"I have a question for you" Vs "I have a question to you"

What is the proper way of starting an email:

Hi X,

I have a question for you.

Or

I have a question to you.

Google fings 122M of the first version and 45M of the second one.Is the second one always incorrect?


Solution 1:

The idiom is overwhelmingly a question for (somebody). You'll sometimes meet the words a question to (someone), but usually in the context of put a question to (someone), where to is designating the indirect object the the verb put, not part of the noun phrase a question.

ie.

I have [a question for you].

but

I will put [a question] to you.

I guess that the majority of the 45M examples you found were from people who did not have English as their first language.

Solution 2:

SUPPLEMENTARY:
This is a methodological note raised by the form of your question, not an answer to the question itself (which has been quite adequately answered already).
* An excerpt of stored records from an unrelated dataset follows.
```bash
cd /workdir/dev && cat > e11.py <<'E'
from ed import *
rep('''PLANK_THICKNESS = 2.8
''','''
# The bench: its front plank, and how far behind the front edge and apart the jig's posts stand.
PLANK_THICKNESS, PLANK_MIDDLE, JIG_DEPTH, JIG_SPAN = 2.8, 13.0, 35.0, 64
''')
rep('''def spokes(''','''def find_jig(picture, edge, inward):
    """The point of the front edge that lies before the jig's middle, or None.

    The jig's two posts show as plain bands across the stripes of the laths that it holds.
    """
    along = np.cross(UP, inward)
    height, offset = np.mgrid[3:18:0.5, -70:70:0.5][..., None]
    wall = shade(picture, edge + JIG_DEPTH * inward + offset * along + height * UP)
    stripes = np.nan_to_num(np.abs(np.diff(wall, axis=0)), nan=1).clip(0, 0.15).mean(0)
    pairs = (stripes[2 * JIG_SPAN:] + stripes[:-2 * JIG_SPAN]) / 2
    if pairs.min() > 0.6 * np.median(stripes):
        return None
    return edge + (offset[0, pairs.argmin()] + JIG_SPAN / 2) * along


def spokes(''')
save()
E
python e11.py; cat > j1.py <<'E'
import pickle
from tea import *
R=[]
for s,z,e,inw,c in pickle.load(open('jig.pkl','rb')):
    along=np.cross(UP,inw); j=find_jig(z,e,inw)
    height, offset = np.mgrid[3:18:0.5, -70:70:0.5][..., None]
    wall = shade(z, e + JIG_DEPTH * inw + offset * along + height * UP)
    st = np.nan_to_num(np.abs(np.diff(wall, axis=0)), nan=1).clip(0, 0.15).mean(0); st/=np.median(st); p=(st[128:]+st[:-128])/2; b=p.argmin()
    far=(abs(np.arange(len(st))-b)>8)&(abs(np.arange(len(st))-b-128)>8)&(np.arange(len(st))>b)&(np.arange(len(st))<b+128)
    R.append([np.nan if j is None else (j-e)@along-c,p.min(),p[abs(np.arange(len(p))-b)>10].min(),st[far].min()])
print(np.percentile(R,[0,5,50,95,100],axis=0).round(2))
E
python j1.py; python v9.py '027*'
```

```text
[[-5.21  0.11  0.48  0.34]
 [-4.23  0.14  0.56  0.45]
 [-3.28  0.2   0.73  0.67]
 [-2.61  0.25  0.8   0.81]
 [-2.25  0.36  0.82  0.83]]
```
  • Never trust those numbers of hits Google reports. They vary widely, depending on where you post your search from (they told me 3,030,000 hits on "I have a question to you"!), and they are "estimates" which bear no relationship to the number of actual hits they can show you. I have on occasion been told Google had tens of thousands of hits on a particular phrase, which when followed up turned out to be ten pages or fewer: less than a hundred.

  • A more reliable method of assessing usage is through Google Ngrams. This only surveys printed sources, so it doesn't catch much colloquial use (except the heavily stylized dialogue in fiction and scripts); but the graphs it provides are tolerably reliable. Here's an informative Ngram for your two phrases, "have a question for you" and "have a question to you":

    Question For/To

    Note the box: "not found: have a question to you", confirming the answers you have been given.

    You do have to be careful with your search terms here (as you do with Google, too, of course). You can't for instance rely on a comparison of "question for you/question to you", because this will pick up a lot of irrelevant hits on "put a question to you"

    Also note that the scale is a percentage. A large spike can be caused by a single book in a relatively small number of samples. And that single book might be the result of an OCR error. Results from 1900 onwards are less likely to feature recognition errors, and results from recent years will feature a larger number of books in the sample.